黄色の悪魔………だと!?
フレイアは子供達に事情を伝えた。
「シオン、少し待って?ちょっと問題が起きたみたいなの」
「どうしたの?」
フレイアは自分の使い魔からの報告と言って続けた。シオンに影が付いている事を知られたくないからだ。
「使い魔から報告があったの。
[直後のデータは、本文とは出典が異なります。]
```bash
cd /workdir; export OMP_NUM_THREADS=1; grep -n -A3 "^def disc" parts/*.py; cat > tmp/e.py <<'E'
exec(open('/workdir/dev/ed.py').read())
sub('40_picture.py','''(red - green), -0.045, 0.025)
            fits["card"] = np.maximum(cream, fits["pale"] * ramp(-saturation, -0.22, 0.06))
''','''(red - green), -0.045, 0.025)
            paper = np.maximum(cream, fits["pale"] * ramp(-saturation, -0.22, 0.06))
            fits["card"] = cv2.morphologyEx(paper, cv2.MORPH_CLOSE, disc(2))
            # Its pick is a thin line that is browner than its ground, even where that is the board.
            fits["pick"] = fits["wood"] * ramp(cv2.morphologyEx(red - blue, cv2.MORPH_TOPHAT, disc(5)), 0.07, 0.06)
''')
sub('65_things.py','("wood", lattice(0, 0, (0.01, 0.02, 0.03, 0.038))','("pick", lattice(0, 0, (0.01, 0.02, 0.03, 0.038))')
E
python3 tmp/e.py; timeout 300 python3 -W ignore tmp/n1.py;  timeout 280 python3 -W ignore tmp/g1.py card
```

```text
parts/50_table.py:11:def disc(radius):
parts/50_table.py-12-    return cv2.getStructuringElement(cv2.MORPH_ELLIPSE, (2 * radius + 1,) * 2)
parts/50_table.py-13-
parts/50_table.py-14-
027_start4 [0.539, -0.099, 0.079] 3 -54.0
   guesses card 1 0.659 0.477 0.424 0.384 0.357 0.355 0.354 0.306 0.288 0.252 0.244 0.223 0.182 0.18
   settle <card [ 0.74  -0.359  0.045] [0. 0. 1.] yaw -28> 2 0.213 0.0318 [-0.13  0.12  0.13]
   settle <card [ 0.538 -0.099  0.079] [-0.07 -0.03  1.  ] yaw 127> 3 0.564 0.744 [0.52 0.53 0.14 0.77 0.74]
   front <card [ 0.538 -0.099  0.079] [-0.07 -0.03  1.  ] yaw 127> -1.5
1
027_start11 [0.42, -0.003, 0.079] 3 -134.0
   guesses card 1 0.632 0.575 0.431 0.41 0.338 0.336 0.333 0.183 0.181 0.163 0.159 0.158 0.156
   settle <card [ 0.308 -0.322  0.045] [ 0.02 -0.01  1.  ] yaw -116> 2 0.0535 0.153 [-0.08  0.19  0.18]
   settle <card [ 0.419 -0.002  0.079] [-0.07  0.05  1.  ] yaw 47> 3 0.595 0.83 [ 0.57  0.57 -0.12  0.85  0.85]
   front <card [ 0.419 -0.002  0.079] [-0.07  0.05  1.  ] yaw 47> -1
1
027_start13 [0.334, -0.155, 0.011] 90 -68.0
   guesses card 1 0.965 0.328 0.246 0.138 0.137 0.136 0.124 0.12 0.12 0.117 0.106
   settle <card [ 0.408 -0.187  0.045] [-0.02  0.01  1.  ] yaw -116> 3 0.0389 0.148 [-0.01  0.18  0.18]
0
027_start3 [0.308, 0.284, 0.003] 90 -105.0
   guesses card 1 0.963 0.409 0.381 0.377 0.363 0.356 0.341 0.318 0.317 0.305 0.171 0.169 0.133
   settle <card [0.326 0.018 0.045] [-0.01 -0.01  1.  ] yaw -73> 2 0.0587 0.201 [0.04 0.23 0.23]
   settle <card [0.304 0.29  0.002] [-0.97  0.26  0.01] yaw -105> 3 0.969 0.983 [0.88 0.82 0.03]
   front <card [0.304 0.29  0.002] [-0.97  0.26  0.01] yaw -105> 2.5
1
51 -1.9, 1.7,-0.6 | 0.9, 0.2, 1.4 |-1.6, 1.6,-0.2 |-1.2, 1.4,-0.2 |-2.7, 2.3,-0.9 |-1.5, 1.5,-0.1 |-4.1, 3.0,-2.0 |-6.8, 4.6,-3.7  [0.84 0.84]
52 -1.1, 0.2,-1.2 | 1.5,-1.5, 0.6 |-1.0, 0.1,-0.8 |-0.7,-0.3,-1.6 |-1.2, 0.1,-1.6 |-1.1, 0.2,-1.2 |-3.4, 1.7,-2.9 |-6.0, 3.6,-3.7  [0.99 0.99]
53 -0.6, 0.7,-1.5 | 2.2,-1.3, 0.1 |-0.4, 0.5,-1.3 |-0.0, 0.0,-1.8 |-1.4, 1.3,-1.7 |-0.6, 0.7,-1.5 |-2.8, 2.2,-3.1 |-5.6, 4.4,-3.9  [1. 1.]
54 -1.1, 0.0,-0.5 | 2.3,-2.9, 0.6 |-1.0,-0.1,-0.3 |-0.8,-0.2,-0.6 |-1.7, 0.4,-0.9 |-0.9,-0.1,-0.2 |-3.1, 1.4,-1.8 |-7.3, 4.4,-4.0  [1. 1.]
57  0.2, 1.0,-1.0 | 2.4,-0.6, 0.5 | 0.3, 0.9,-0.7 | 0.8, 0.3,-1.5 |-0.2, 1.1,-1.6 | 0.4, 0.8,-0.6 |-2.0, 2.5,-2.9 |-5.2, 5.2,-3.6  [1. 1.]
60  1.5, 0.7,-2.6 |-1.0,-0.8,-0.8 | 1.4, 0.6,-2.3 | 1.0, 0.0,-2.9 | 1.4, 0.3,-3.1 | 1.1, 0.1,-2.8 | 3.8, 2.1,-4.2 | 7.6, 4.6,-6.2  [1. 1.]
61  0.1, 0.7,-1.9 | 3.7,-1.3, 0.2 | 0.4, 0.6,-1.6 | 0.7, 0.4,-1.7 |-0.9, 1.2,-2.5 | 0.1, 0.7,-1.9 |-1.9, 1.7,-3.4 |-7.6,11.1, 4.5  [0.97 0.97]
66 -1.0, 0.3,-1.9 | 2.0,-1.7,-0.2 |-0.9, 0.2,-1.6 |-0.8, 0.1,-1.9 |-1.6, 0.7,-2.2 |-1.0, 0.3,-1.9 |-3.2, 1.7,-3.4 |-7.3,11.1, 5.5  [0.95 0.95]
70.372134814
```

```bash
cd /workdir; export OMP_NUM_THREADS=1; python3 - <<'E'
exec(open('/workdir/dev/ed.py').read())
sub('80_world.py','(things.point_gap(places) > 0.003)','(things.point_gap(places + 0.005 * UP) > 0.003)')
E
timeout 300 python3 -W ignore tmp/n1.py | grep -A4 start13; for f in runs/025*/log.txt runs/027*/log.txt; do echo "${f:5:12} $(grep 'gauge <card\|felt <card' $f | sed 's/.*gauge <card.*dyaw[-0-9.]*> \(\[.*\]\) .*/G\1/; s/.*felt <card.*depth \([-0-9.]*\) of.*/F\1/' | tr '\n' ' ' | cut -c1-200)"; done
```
森の湖で幻獣同士の縄張り争いが繰り広げられているようなの」
「「幻獣の縄張り争い!?」」
フレイアは子供達に諭すように伝える。
「ワイバーンの群れと、あの黄色の悪魔が争っているようなの」
「えっ!ウソ!?あの獰猛な黄色の悪魔がいるの!?」
みんなは知っているようだが、シオンだけが黄色の悪魔について知らなかった。
「ねぇ!黄色の悪魔ってなんなの?」
「シオン!知らないの!?」
「勉強で習ったでしょう!」
「有名な幻獣ですよ?」
えっ、知らないの私だけ!?
お馬鹿なレオですら知っていてへこむシオンだった。
「あのねシオン?黄色の悪魔っていうのは、獰猛な嘴(くちばし)で相手を穿ち、その黄色の体毛は魔法耐性が強く魔法を寄せ付けない。さらに、飛行速度が速く、2本の鋭い足は岩を砕く脚力があるの」
な、なんだ!その生物は!?最強じゃないか!!!
シオンはみんなと違い、目をキラキラとさせた。
「まぁ、絶対数が少ないから問題になっていないのだけれどね?聞いてる?シオン!」
「うん、聞いているよ。見てみたいなぁ~」
シオンの言葉に母フレイアはダメだしをした。
「ダメよ!ただでさえ幻獣同士の戦いで興奮しているのだから危険よ!」
「そうだぞシオン。今日は帰って、森が静かになったらまた来ようぜ?」
シオンは全員から反対されてガッカリしながら従うのであった。
「今回の埋め合わせはきっとするからね」
フレイアは優しくシオンを撫でた。
そしてシオン達が引き返して森を出ようとした時であった。空からワイバーンが落ちてきたのだ。
ドーーーーン!!!!
「あっぶねー!」
シオン達のすぐ側に落ちたのだ。そして、空から黄色の物体が落ちてきた。
!?
「マズイわ!黄色の悪魔よ!?」
続けてドーーーーン!!!!と、大きな音を立ててその黄色の物体が地面に激突した。
多くの砂煙が舞って黄色の悪魔を見ることが出来なかった。
ごくりっ
誰かの喉がなった。
そして少しずつ砂煙が収まってきた。
向こうで、むくりと立ち上がったのがわかった。
「みんな気を付けてね!」
シオンの母フレイアも魔力を高めて臨戦態勢を取った。
「まったく、シオンと一緒にいると退屈しないな!」
「そうね。シオンはそういう星の下に生まれたのね」
「やれやれなのよ♪」
シオンを1番後ろにして、子供達も臨戦態勢を取った。無論、シオンを守るためだ。
ここにいる全員がシオンに女神の加護がある事を知っている。こんな所でシオンを失う訳にはいかないのだ。
『ぐるるるる!!!!』
黄色の悪魔の唸り声が聞こえてきた。
向こうもやる気のようである。
いったいどんな幻獣なんだろう。
黄色ってことは雷獣なのか?それとも雷鳥?
シオンだけは砂煙が収まりつつあるなか、どうでもいいことを考えていたのだった。